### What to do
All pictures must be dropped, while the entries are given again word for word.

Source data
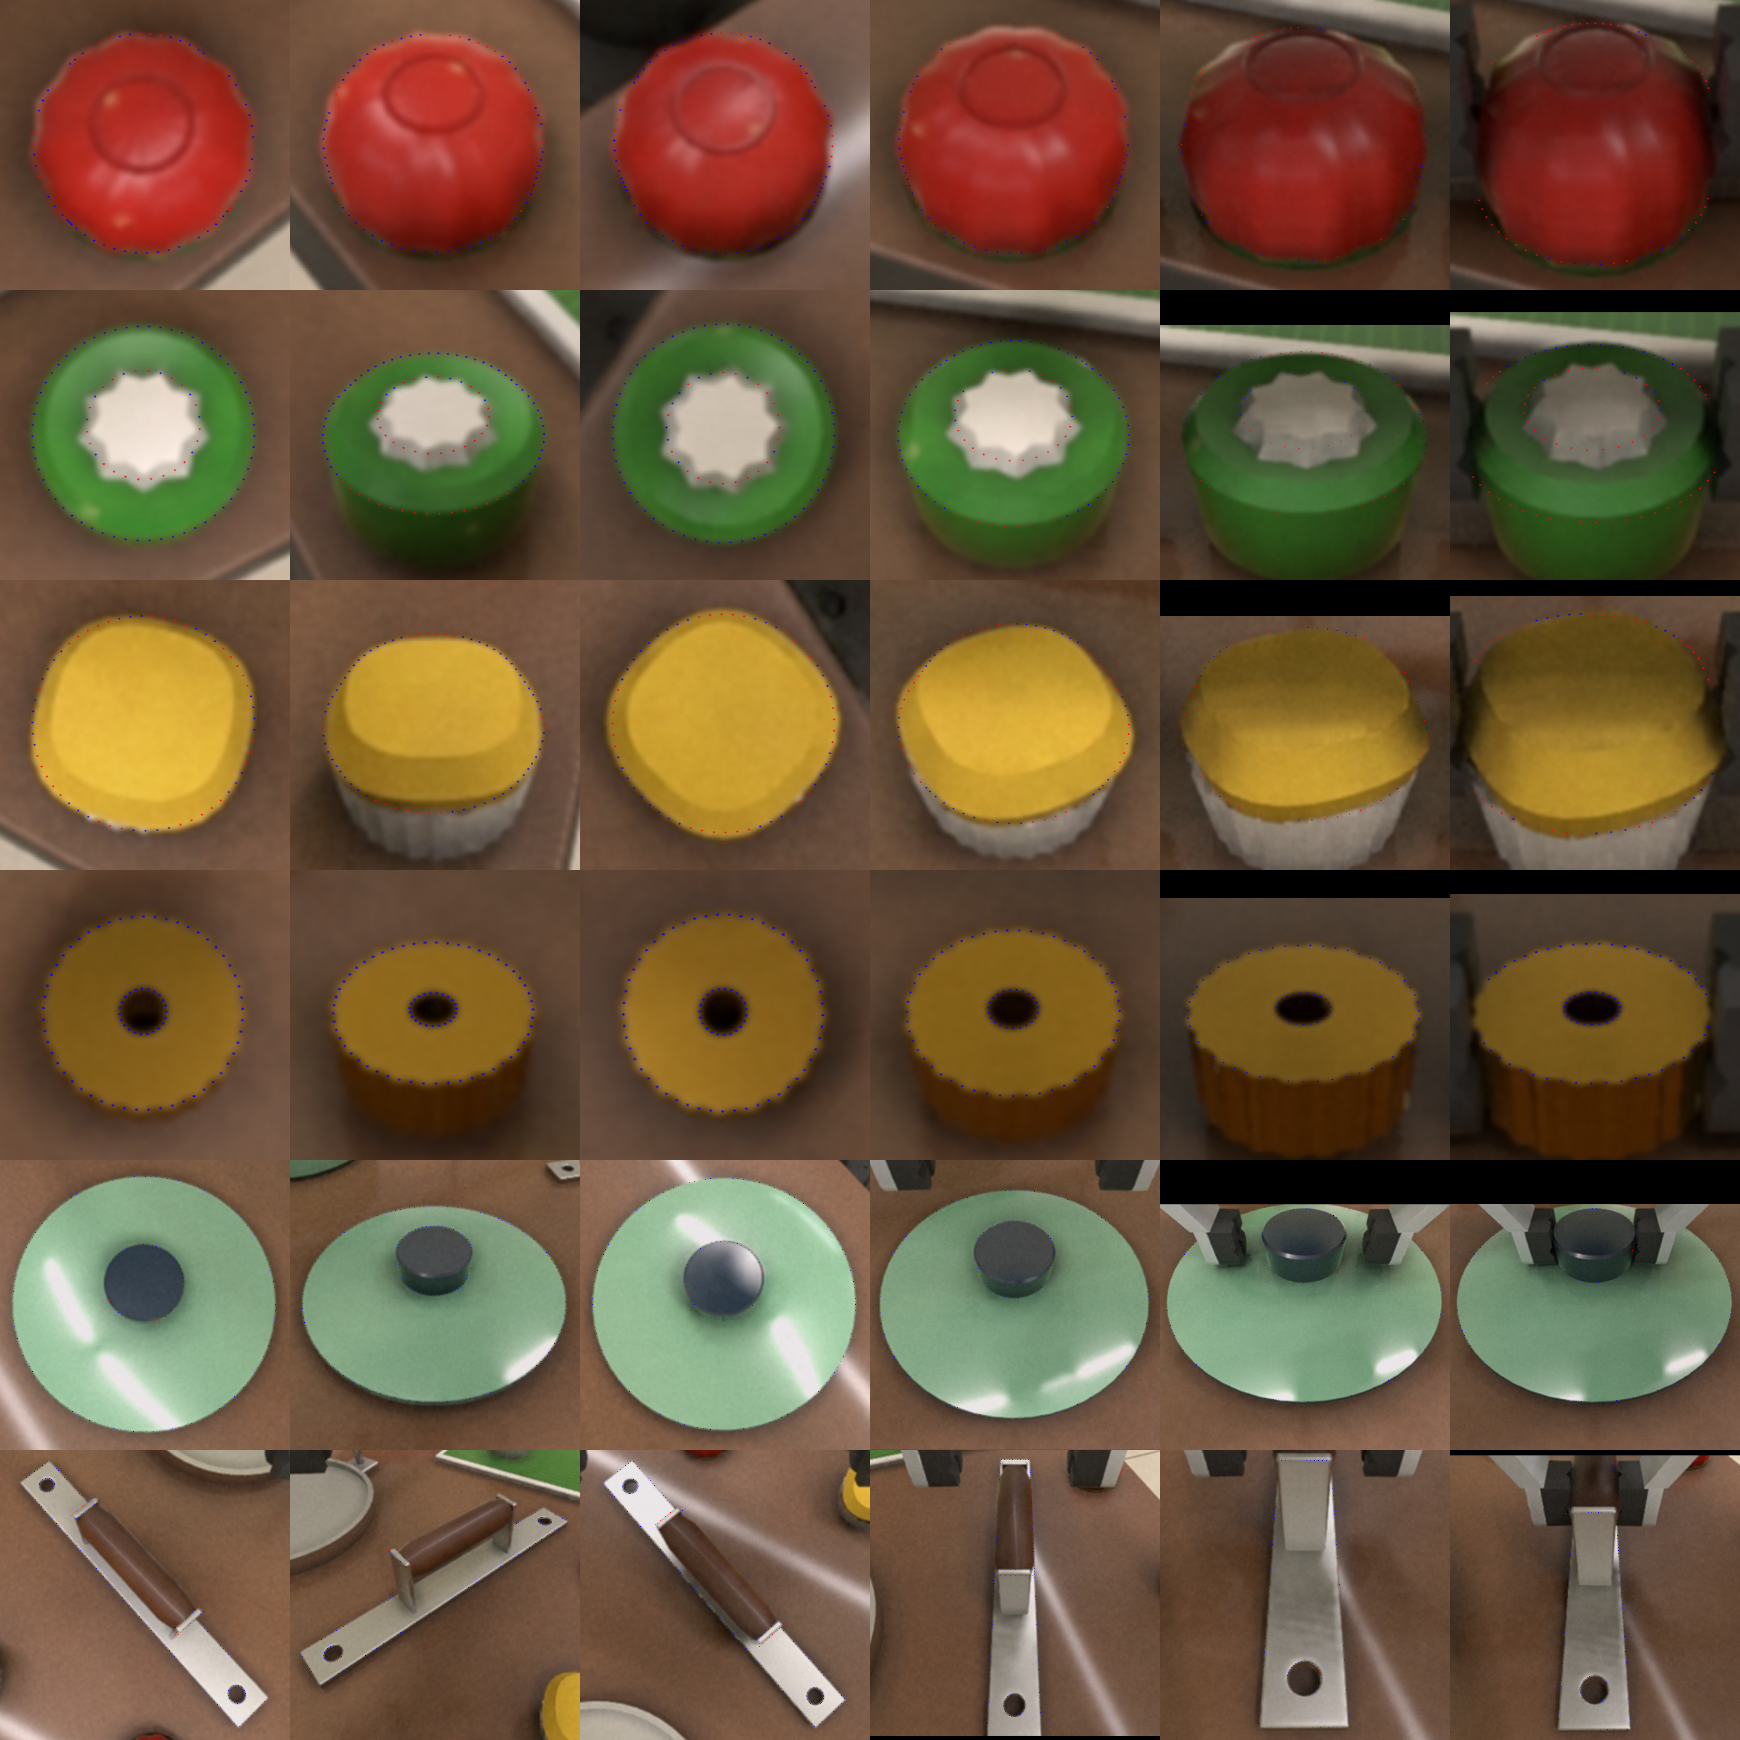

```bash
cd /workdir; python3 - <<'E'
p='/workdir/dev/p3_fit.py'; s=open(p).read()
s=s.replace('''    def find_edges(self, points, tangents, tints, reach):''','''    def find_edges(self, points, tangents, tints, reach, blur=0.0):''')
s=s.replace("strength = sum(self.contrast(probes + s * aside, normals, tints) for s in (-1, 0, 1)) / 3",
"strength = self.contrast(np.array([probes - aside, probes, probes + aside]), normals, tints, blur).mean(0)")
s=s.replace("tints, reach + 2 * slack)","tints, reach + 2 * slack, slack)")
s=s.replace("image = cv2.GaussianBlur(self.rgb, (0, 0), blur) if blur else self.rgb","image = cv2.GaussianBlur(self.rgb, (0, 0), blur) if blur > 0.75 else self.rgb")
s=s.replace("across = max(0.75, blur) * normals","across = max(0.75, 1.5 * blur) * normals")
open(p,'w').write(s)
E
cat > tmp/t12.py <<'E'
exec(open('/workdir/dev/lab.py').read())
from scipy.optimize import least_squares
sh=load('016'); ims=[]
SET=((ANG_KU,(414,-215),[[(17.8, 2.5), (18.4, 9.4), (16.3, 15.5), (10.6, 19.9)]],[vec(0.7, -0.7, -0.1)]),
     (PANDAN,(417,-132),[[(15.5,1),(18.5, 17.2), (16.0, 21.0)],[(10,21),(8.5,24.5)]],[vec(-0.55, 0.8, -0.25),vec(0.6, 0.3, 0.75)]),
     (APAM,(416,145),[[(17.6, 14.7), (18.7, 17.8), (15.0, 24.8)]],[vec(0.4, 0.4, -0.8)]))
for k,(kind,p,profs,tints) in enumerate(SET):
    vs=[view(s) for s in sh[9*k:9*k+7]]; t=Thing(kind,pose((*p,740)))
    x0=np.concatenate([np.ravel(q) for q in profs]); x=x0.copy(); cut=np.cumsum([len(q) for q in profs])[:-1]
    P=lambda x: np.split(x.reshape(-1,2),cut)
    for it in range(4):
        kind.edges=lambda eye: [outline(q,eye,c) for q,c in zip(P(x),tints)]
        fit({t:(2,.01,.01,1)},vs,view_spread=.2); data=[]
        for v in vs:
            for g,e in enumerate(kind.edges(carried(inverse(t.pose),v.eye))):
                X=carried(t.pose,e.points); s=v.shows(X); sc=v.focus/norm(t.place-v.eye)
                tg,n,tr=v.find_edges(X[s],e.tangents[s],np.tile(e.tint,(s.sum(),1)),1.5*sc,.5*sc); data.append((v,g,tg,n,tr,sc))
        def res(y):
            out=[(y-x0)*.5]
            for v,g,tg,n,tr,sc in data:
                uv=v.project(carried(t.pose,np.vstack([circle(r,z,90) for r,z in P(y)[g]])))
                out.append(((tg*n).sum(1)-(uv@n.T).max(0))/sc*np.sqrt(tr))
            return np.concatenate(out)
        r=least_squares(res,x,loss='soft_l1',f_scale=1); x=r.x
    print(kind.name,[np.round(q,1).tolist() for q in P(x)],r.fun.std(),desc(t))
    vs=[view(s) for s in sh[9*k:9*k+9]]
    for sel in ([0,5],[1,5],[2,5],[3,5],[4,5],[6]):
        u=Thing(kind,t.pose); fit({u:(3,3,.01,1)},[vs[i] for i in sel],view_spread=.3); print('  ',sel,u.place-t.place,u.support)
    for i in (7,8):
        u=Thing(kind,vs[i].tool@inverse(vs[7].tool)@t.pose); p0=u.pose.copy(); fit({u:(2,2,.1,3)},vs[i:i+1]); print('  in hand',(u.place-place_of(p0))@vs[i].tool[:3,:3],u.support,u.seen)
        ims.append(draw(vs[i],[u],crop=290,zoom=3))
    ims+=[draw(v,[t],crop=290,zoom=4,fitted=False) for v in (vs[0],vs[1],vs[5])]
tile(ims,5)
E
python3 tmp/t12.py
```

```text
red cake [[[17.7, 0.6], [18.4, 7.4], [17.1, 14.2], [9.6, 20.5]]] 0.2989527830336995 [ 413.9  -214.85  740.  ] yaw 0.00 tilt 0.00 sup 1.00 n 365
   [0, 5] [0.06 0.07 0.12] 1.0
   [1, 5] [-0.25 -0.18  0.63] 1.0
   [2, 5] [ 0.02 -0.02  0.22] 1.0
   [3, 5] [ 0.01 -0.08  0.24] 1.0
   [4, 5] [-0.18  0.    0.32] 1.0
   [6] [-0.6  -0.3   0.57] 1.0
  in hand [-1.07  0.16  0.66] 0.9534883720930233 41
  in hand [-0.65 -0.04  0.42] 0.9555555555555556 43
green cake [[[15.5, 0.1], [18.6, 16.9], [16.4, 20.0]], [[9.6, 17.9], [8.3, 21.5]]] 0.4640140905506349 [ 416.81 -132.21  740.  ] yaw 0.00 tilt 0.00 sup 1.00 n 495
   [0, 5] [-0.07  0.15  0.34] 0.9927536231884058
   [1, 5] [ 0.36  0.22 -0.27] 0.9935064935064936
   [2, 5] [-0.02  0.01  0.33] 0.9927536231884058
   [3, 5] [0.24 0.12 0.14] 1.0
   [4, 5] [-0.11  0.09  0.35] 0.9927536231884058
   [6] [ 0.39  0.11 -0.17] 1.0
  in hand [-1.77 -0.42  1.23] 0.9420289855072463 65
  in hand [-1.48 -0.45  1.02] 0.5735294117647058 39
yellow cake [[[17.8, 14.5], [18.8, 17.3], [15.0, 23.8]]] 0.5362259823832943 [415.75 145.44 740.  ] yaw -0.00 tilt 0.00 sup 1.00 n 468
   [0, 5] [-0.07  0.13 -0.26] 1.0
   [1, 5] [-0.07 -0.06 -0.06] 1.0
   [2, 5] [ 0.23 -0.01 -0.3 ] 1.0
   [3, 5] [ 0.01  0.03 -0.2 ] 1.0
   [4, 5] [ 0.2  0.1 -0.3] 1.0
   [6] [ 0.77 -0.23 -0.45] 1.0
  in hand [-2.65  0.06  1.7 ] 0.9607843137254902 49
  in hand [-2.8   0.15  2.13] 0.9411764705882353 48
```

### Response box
```bash
cd /workdir; python3 - <<'E'
p='/workdir/dev/p3_fit.py'; s=open(p).read()
s=s.replace('''    def find_edges(self, points, tangents, tints, reach):''','''    def find_edges(self, points, tangents, tints, reach, blur=0.0):''')
s=s.replace("strength = sum(self.contrast(probes + s * aside, normals, tints) for s in (-1, 0, 1)) / 3",
"strength = self.contrast(np.array([probes - aside, probes, probes + aside]), normals, tints, blur).mean(0)")
s=s.replace("tints, reach + 2 * slack)","tints, reach + 2 * slack, slack)")
s=s.replace("image = cv2.GaussianBlur(self.rgb, (0, 0), blur) if blur else self.rgb","image = cv2.GaussianBlur(self.rgb, (0, 0), blur) if blur > 0.75 else self.rgb")
s=s.replace("across = max(0.75, blur) * normals","across = max(0.75, 1.5 * blur) * normals")
open(p,'w').write(s)
E
cat > tmp/t12.py <<'E'
exec(open('/workdir/dev/lab.py').read())
from scipy.optimize import least_squares
sh=load('016'); ims=[]
SET=((ANG_KU,(414,-215),[[(17.8, 2.5), (18.4, 9.4), (16.3, 15.5), (10.6, 19.9)]],[vec(0.7, -0.7, -0.1)]),
     (PANDAN,(417,-132),[[(15.5,1),(18.5, 17.2), (16.0, 21.0)],[(10,21),(8.5,24.5)]],[vec(-0.55, 0.8, -0.25),vec(0.6, 0.3, 0.75)]),
     (APAM,(416,145),[[(17.6, 14.7), (18.7, 17.8), (15.0, 24.8)]],[vec(0.4, 0.4, -0.8)]))
for k,(kind,p,profs,tints) in enumerate(SET):
    vs=[view(s) for s in sh[9*k:9*k+7]]; t=Thing(kind,pose((*p,740)))
    x0=np.concatenate([np.ravel(q) for q in profs]); x=x0.copy(); cut=np.cumsum([len(q) for q in profs])[:-1]
    P=lambda x: np.split(x.reshape(-1,2),cut)
    for it in range(4):
        kind.edges=lambda eye: [outline(q,eye,c) for q,c in zip(P(x),tints)]
        fit({t:(2,.01,.01,1)},vs,view_spread=.2); data=[]
        for v in vs:
            for g,e in enumerate(kind.edges(carried(inverse(t.pose),v.eye))):
                X=carried(t.pose,e.points); s=v.shows(X); sc=v.focus/norm(t.place-v.eye)
                tg,n,tr=v.find_edges(X[s],e.tangents[s],np.tile(e.tint,(s.sum(),1)),1.5*sc,.5*sc); data.append((v,g,tg,n,tr,sc))
        def res(y):
            out=[(y-x0)*.5]
            for v,g,tg,n,tr,sc in data:
                uv=v.project(carried(t.pose,np.vstack([circle(r,z,90) for r,z in P(y)[g]])))
                out.append(((tg*n).sum(1)-(uv@n.T).max(0))/sc*np.sqrt(tr))
            return np.concatenate(out)
        r=least_squares(res,x,loss='soft_l1',f_scale=1); x=r.x
    print(kind.name,[np.round(q,1).tolist() for q in P(x)],r.fun.std(),desc(t))
    vs=[view(s) for s in sh[9*k:9*k+9]]
    for sel in ([0,5],[1,5],[2,5],[3,5],[4,5],[6]):
        u=Thing(kind,t.pose); fit({u:(3,3,.01,1)},[vs[i] for i in sel],view_spread=.3); print('  ',sel,u.place-t.place,u.support)
    for i in (7,8):
        u=Thing(kind,vs[i].tool@inverse(vs[7].tool)@t.pose); p0=u.pose.copy(); fit({u:(2,2,.1,3)},vs[i:i+1]); print('  in hand',(u.place-place_of(p0))@vs[i].tool[:3,:3],u.support,u.seen)
        ims.append(draw(vs[i],[u],crop=290,zoom=3))
    ims+=[draw(v,[t],crop=290,zoom=4,fitted=False) for v in (vs[0],vs[1],vs[5])]
tile(ims,5)
E
python3 tmp/t12.py
```

```text
red cake [[[17.7, 0.6], [18.4, 7.4], [17.1, 14.2], [9.6, 20.5]]] 0.2989527830336995 [ 413.9  -214.85  740.  ] yaw 0.00 tilt 0.00 sup 1.00 n 365
   [0, 5] [0.06 0.07 0.12] 1.0
   [1, 5] [-0.25 -0.18  0.63] 1.0
   [2, 5] [ 0.02 -0.02  0.22] 1.0
   [3, 5] [ 0.01 -0.08  0.24] 1.0
   [4, 5] [-0.18  0.    0.32] 1.0
   [6] [-0.6  -0.3   0.57] 1.0
  in hand [-1.07  0.16  0.66] 0.9534883720930233 41
  in hand [-0.65 -0.04  0.42] 0.9555555555555556 43
green cake [[[15.5, 0.1], [18.6, 16.9], [16.4, 20.0]], [[9.6, 17.9], [8.3, 21.5]]] 0.4640140905506349 [ 416.81 -132.21  740.  ] yaw 0.00 tilt 0.00 sup 1.00 n 495
   [0, 5] [-0.07  0.15  0.34] 0.9927536231884058
   [1, 5] [ 0.36  0.22 -0.27] 0.9935064935064936
   [2, 5] [-0.02  0.01  0.33] 0.9927536231884058
   [3, 5] [0.24 0.12 0.14] 1.0
   [4, 5] [-0.11  0.09  0.35] 0.9927536231884058
   [6] [ 0.39  0.11 -0.17] 1.0
  in hand [-1.77 -0.42  1.23] 0.9420289855072463 65
  in hand [-1.48 -0.45  1.02] 0.5735294117647058 39
yellow cake [[[17.8, 14.5], [18.8, 17.3], [15.0, 23.8]]] 0.5362259823832943 [415.75 145.44 740.  ] yaw -0.00 tilt 0.00 sup 1.00 n 468
   [0, 5] [-0.07  0.13 -0.26] 1.0
   [1, 5] [-0.07 -0.06 -0.06] 1.0
   [2, 5] [ 0.23 -0.01 -0.3 ] 1.0
   [3, 5] [ 0.01  0.03 -0.2 ] 1.0
   [4, 5] [ 0.2  0.1 -0.3] 1.0
   [6] [ 0.77 -0.23 -0.45] 1.0
  in hand [-2.65  0.06  1.7 ] 0.9607843137254902 49
  in hand [-2.8   0.15  2.13] 0.9411764705882353 48
```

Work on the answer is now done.